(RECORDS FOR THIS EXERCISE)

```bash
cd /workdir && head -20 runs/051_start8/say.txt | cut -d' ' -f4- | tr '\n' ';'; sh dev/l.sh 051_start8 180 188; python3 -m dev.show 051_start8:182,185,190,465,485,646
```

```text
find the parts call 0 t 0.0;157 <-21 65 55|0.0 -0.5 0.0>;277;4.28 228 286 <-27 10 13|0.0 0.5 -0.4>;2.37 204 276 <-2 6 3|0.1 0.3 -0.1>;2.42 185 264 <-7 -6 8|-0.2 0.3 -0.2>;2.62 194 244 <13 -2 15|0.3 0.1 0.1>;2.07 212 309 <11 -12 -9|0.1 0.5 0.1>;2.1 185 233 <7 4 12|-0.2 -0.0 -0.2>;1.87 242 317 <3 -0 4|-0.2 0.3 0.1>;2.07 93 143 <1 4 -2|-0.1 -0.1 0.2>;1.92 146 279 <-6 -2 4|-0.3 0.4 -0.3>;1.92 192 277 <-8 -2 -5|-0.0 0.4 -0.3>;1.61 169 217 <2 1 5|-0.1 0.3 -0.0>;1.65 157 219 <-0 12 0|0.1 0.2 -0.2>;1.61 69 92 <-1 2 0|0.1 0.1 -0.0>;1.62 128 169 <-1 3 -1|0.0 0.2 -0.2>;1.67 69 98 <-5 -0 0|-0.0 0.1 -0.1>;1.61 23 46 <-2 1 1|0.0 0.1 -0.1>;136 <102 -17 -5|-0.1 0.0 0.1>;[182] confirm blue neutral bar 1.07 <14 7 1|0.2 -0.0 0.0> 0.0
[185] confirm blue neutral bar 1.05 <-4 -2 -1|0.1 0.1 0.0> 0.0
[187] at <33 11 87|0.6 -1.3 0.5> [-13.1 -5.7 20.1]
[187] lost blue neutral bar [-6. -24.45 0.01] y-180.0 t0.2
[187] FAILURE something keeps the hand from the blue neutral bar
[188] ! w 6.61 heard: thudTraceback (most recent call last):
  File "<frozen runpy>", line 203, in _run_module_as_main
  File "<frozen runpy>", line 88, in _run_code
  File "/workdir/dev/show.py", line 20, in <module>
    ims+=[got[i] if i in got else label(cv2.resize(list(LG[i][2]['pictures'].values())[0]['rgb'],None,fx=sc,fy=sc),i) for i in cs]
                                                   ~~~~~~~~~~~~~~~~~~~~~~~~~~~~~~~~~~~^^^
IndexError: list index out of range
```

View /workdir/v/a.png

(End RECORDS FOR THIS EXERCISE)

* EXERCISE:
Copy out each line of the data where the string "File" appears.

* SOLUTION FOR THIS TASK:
  File "<frozen runpy>", line 203, in _run_module_as_main
  File "<frozen runpy>", line 88, in _run_code
  File "/workdir/dev/show.py", line 20, in <module>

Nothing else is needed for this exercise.